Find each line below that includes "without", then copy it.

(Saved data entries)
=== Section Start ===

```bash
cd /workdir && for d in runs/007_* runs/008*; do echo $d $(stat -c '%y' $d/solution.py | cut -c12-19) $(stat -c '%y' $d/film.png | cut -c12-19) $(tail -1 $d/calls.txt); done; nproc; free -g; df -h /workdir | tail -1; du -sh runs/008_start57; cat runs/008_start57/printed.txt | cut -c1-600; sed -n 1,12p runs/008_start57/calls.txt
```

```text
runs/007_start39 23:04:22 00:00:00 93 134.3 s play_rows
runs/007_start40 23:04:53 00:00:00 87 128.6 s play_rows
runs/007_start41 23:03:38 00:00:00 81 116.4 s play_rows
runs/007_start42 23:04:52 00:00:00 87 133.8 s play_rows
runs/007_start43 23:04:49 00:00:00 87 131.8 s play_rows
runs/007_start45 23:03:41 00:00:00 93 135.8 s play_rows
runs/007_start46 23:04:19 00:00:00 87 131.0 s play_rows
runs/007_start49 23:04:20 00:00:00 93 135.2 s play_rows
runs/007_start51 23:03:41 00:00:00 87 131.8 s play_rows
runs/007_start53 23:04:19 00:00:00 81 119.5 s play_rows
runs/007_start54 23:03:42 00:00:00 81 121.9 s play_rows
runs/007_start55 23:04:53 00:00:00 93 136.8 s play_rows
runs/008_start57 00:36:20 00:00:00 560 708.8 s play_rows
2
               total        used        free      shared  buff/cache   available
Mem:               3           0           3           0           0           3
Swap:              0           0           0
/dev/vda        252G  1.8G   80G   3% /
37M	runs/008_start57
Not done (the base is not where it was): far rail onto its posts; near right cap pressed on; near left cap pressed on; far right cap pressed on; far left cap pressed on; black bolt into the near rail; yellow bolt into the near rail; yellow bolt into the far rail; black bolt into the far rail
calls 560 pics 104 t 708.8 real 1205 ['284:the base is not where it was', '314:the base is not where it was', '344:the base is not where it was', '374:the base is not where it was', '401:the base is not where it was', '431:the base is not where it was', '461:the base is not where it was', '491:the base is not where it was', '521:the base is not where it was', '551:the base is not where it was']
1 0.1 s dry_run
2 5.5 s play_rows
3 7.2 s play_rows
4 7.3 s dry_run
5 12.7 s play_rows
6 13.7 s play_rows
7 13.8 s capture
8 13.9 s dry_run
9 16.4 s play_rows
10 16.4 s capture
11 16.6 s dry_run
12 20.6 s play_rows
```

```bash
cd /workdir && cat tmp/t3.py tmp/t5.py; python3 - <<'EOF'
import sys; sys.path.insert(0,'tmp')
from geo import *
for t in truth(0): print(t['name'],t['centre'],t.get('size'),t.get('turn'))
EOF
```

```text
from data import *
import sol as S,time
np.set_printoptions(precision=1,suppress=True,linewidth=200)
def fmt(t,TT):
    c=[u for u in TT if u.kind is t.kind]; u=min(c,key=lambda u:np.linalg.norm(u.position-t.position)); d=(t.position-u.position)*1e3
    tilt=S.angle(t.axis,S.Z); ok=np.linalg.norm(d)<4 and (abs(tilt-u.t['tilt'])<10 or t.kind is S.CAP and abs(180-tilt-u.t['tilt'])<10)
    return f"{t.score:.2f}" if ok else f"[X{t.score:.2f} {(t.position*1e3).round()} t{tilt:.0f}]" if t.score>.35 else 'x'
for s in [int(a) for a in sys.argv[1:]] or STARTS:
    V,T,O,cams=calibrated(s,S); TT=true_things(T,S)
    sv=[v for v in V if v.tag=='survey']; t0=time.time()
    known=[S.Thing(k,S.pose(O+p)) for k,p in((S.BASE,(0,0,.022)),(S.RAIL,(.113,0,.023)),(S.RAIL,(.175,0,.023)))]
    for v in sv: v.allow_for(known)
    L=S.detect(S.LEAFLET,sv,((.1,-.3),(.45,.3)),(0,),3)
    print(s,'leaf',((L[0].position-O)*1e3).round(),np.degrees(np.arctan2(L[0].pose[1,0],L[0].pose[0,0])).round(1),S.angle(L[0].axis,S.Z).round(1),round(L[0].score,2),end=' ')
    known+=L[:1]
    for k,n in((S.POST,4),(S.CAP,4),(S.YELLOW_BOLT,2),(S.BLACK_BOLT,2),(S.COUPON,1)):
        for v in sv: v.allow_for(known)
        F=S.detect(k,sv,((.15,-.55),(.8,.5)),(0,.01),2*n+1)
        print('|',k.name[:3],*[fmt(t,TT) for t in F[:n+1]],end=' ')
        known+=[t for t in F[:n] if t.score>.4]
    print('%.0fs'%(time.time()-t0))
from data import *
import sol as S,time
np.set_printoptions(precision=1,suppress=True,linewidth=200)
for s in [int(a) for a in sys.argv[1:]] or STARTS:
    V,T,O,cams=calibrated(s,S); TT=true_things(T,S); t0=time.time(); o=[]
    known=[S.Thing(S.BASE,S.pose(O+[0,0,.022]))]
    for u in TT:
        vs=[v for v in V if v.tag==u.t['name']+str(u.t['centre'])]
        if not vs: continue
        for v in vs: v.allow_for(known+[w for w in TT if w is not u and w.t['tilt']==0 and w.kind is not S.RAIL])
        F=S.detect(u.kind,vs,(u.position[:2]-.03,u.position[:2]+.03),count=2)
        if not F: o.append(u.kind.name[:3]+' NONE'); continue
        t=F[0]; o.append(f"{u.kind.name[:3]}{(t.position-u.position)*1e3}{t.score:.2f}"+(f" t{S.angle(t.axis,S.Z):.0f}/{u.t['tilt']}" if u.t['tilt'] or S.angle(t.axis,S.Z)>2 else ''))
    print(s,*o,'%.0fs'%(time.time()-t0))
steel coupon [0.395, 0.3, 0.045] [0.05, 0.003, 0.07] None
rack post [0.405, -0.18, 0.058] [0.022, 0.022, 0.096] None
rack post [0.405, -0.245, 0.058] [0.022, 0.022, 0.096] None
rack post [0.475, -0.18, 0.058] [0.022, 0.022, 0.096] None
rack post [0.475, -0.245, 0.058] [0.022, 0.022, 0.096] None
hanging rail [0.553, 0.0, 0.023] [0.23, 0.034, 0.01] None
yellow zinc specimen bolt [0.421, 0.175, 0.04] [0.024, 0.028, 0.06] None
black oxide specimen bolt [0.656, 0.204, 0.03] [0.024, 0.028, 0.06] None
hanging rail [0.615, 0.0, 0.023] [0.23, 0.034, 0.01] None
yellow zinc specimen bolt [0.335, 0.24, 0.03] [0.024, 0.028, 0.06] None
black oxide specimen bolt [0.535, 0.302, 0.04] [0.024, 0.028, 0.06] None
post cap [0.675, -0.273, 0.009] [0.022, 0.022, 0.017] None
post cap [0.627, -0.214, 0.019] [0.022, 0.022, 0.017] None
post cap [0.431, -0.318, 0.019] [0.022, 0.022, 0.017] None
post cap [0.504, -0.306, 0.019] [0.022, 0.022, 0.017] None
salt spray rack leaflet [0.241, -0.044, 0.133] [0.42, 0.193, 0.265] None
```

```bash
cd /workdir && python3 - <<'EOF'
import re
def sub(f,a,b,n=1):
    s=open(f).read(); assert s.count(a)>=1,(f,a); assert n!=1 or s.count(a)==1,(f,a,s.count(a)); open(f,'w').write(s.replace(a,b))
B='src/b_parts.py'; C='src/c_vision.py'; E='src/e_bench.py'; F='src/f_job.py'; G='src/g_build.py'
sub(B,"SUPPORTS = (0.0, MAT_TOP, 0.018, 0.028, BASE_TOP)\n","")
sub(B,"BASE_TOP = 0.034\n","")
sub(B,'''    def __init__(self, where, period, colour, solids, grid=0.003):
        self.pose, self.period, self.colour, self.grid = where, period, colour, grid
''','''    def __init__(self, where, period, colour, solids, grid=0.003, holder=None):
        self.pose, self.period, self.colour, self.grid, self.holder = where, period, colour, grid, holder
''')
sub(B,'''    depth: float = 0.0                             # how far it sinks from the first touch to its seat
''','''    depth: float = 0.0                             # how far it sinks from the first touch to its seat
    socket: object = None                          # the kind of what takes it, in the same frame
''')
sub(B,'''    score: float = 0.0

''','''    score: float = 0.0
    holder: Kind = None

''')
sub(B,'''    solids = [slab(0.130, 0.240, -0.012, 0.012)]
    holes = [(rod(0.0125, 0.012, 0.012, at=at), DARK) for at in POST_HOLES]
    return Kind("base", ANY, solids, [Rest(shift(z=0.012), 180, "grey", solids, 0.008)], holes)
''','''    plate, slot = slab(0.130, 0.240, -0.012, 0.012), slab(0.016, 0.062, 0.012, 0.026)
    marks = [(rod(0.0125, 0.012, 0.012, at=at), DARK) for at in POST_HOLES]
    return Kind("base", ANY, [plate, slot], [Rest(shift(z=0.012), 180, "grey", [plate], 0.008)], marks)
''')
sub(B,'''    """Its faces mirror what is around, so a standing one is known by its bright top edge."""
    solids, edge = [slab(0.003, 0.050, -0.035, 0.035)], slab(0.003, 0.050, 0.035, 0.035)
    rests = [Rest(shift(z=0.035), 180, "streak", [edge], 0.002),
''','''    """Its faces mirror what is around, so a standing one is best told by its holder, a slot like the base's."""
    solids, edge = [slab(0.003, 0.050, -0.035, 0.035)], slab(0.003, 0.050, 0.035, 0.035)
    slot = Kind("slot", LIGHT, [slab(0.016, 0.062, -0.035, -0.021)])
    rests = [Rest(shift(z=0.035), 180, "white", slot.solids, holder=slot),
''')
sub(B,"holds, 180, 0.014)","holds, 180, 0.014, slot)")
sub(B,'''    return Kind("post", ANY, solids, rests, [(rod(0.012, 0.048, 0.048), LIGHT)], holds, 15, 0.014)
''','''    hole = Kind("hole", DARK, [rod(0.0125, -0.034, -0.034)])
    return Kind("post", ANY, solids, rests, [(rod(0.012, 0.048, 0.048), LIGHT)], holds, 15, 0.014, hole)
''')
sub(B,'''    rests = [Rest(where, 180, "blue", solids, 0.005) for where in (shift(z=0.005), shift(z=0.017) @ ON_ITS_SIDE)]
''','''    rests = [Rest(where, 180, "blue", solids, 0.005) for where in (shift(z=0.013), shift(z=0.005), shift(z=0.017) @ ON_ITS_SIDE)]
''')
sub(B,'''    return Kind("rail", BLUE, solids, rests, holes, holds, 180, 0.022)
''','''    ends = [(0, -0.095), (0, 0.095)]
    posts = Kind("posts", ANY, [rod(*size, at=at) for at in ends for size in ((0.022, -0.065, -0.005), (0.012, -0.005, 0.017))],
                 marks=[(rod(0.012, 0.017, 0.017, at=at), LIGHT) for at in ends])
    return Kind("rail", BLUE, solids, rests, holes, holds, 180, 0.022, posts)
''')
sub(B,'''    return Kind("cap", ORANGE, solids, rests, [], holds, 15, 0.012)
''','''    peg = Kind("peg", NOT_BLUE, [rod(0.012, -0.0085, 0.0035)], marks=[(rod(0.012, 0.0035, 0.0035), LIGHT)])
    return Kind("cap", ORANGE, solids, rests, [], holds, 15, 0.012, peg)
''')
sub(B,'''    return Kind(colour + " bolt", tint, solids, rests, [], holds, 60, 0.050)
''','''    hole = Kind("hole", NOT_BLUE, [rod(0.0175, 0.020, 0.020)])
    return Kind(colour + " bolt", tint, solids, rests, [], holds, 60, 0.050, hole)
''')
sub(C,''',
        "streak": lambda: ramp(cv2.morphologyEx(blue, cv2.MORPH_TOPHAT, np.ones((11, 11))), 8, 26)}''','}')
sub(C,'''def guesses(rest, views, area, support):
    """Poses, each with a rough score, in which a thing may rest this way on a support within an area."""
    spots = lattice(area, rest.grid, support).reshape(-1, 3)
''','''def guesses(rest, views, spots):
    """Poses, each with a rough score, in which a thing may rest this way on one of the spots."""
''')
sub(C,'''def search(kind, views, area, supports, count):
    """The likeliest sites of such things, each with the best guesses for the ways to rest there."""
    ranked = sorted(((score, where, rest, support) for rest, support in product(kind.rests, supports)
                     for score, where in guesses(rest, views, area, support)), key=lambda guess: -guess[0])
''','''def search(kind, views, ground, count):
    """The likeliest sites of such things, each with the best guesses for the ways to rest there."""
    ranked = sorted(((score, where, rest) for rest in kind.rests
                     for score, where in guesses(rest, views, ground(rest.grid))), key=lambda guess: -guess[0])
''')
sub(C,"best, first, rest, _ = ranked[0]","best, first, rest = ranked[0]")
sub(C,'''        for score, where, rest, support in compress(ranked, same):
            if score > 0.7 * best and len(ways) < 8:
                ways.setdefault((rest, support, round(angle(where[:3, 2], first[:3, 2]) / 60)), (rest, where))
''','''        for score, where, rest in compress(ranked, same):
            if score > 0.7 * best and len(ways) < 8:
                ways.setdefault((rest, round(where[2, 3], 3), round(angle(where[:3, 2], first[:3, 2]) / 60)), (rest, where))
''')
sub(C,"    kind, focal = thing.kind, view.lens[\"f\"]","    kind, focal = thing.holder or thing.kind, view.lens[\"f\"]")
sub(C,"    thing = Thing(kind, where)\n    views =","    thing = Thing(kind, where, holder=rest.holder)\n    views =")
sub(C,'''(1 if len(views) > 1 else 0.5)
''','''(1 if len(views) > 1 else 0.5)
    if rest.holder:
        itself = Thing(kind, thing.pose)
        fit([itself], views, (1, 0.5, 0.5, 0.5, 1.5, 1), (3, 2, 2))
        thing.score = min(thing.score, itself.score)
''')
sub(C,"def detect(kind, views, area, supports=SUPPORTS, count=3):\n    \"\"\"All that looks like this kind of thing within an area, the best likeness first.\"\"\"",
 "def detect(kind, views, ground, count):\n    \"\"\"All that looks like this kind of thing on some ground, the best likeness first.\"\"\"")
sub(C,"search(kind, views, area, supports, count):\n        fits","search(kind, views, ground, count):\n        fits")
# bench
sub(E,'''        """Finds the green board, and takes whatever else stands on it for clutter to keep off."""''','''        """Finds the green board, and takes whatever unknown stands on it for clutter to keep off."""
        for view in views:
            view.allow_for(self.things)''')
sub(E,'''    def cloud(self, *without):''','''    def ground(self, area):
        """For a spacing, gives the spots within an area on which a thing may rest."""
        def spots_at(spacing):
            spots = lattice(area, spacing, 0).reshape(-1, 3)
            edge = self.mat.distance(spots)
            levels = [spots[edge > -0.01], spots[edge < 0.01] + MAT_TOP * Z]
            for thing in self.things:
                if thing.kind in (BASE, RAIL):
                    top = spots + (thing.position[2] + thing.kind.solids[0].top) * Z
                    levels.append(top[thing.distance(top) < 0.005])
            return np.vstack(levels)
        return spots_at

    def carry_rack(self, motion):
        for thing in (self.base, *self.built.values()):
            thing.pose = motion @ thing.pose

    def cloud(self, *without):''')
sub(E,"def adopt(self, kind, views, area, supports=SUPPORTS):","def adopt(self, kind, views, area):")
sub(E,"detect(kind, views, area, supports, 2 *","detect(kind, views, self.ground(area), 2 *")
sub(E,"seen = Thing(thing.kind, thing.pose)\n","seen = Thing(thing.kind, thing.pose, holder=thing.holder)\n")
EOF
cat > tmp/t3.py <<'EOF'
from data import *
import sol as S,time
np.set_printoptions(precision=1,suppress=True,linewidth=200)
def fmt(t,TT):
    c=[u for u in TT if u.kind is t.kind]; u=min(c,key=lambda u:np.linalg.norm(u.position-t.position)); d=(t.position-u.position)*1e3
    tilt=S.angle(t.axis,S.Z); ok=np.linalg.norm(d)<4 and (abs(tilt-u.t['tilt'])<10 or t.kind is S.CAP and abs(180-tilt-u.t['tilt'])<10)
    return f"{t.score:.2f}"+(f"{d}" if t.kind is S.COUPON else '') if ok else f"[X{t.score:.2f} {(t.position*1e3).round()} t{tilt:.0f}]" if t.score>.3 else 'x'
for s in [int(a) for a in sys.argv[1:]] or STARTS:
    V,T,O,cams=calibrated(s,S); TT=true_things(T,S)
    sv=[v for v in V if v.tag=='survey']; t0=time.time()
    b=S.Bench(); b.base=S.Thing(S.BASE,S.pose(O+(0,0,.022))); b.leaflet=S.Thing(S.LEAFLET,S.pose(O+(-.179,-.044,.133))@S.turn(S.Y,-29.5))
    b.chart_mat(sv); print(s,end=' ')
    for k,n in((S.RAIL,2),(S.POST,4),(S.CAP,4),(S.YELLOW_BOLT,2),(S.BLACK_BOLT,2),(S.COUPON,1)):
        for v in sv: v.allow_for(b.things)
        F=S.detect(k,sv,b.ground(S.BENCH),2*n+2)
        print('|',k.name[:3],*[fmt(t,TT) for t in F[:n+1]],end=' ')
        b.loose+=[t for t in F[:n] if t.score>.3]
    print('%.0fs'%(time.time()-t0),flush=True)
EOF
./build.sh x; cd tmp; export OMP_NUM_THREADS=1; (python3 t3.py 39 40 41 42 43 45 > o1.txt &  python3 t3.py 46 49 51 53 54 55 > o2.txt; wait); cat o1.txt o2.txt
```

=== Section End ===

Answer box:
sub(E,'''    def cloud(self, *without):''','''    def ground(self, area):
    def cloud(self, *without):''')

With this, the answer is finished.